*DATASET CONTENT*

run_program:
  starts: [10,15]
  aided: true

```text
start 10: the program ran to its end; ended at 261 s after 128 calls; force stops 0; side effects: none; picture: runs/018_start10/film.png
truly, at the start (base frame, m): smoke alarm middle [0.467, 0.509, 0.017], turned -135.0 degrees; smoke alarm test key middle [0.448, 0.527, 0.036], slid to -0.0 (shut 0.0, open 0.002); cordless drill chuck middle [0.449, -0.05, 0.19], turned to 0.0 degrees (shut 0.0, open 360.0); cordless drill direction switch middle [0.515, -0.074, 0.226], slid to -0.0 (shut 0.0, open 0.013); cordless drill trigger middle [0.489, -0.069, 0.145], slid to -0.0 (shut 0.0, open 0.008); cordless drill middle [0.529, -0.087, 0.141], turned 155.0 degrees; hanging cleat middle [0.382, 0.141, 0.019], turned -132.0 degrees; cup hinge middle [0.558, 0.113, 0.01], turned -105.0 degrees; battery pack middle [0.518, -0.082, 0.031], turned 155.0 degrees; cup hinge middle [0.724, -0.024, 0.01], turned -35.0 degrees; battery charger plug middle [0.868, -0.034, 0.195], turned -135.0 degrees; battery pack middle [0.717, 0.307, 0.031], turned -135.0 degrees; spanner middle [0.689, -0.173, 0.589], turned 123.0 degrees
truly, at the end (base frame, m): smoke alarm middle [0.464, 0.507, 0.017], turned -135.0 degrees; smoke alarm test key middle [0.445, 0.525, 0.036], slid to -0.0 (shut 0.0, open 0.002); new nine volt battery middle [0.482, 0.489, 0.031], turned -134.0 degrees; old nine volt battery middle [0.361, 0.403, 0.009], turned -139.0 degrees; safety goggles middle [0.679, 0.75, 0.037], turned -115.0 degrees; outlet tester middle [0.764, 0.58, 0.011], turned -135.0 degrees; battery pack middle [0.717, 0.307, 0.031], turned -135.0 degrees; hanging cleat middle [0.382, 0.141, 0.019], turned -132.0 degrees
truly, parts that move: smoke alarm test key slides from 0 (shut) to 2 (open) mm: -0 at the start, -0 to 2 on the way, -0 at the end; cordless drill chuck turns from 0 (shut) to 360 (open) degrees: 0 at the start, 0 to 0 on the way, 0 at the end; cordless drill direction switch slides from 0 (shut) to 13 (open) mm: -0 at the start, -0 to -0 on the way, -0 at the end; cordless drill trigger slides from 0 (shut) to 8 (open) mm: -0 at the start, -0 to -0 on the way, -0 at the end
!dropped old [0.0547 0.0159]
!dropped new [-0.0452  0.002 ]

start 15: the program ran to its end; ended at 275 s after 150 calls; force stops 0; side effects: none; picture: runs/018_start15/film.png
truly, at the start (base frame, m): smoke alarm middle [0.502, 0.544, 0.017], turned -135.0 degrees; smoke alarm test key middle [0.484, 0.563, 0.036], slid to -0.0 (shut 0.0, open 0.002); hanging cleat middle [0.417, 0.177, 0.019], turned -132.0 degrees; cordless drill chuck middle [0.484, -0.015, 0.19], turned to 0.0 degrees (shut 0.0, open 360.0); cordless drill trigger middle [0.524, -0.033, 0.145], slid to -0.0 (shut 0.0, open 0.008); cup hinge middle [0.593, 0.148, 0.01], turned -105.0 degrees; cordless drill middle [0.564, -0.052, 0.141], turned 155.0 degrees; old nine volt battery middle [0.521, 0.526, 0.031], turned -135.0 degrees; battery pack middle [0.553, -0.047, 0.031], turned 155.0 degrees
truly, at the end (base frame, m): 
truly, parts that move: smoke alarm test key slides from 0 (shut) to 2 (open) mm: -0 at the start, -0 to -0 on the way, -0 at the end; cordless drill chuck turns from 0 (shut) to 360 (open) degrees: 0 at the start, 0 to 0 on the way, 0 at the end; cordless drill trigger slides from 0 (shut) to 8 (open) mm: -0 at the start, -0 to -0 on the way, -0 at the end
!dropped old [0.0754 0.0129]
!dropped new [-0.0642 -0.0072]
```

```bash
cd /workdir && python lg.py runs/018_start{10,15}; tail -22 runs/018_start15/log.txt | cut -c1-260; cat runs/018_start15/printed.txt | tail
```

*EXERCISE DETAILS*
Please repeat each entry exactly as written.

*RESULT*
run_program:
  starts: [10,15]
  aided: true

```text
start 10: the program ran to its end; ended at 261 s after 128 calls; force stops 0; side effects: none; picture: runs/018_start10/film.png
truly, at the start (base frame, m): smoke alarm middle [0.467, 0.509, 0.017], turned -135.0 degrees; smoke alarm test key middle [0.448, 0.527, 0.036], slid to -0.0 (shut 0.0, open 0.002); cordless drill chuck middle [0.449, -0.05, 0.19], turned to 0.0 degrees (shut 0.0, open 360.0); cordless drill direction switch middle [0.515, -0.074, 0.226], slid to -0.0 (shut 0.0, open 0.013); cordless drill trigger middle [0.489, -0.069, 0.145], slid to -0.0 (shut 0.0, open 0.008); cordless drill middle [0.529, -0.087, 0.141], turned 155.0 degrees; hanging cleat middle [0.382, 0.141, 0.019], turned -132.0 degrees; cup hinge middle [0.558, 0.113, 0.01], turned -105.0 degrees; battery pack middle [0.518, -0.082, 0.031], turned 155.0 degrees; cup hinge middle [0.724, -0.024, 0.01], turned -35.0 degrees; battery charger plug middle [0.868, -0.034, 0.195], turned -135.0 degrees; battery pack middle [0.717, 0.307, 0.031], turned -135.0 degrees; spanner middle [0.689, -0.173, 0.589], turned 123.0 degrees
truly, at the end (base frame, m): smoke alarm middle [0.464, 0.507, 0.017], turned -135.0 degrees; smoke alarm test key middle [0.445, 0.525, 0.036], slid to -0.0 (shut 0.0, open 0.002); new nine volt battery middle [0.482, 0.489, 0.031], turned -134.0 degrees; old nine volt battery middle [0.361, 0.403, 0.009], turned -139.0 degrees; safety goggles middle [0.679, 0.75, 0.037], turned -115.0 degrees; outlet tester middle [0.764, 0.58, 0.011], turned -135.0 degrees; battery pack middle [0.717, 0.307, 0.031], turned -135.0 degrees; hanging cleat middle [0.382, 0.141, 0.019], turned -132.0 degrees
truly, parts that move: smoke alarm test key slides from 0 (shut) to 2 (open) mm: -0 at the start, -0 to 2 on the way, -0 at the end; cordless drill chuck turns from 0 (shut) to 360 (open) degrees: 0 at the start, 0 to 0 on the way, 0 at the end; cordless drill direction switch slides from 0 (shut) to 13 (open) mm: -0 at the start, -0 to -0 on the way, -0 at the end; cordless drill trigger slides from 0 (shut) to 8 (open) mm: -0 at the start, -0 to -0 on the way, -0 at the end
!dropped old [0.0547 0.0159]
!dropped new [-0.0452  0.002 ]

start 15: the program ran to its end; ended at 275 s after 150 calls; force stops 0; side effects: none; picture: runs/018_start15/film.png
truly, at the start (base frame, m): smoke alarm middle [0.502, 0.544, 0.017], turned -135.0 degrees; smoke alarm test key middle [0.484, 0.563, 0.036], slid to -0.0 (shut 0.0, open 0.002); hanging cleat middle [0.417, 0.177, 0.019], turned -132.0 degrees; cordless drill chuck middle [0.484, -0.015, 0.19], turned to 0.0 degrees (shut 0.0, open 360.0); cordless drill trigger middle [0.524, -0.033, 0.145], slid to -0.0 (shut 0.0, open 0.008); cup hinge middle [0.593, 0.148, 0.01], turned -105.0 degrees; cordless drill middle [0.564, -0.052, 0.141], turned 155.0 degrees; old nine volt battery middle [0.521, 0.526, 0.031], turned -135.0 degrees; battery pack middle [0.553, -0.047, 0.031], turned 155.0 degrees
truly, at the end (base frame, m): 
truly, parts that move: smoke alarm test key slides from 0 (shut) to 2 (open) mm: -0 at the start, -0 to -0 on the way, -0 at the end; cordless drill chuck turns from 0 (shut) to 360 (open) degrees: 0 at the start, 0 to 0 on the way, 0 at the end; cordless drill trigger slides from 0 (shut) to 8 (open) mm: -0 at the start, -0 to -0 on the way, -0 at the end
!dropped old [0.0754 0.0129]
!dropped new [-0.0642 -0.0072]
```

```bash
cd /workdir && python lg.py runs/018_start{10,15}; tail -22 runs/018_start15/log.txt | cut -c1-260; cat runs/018_start15/printed.txt | tail
```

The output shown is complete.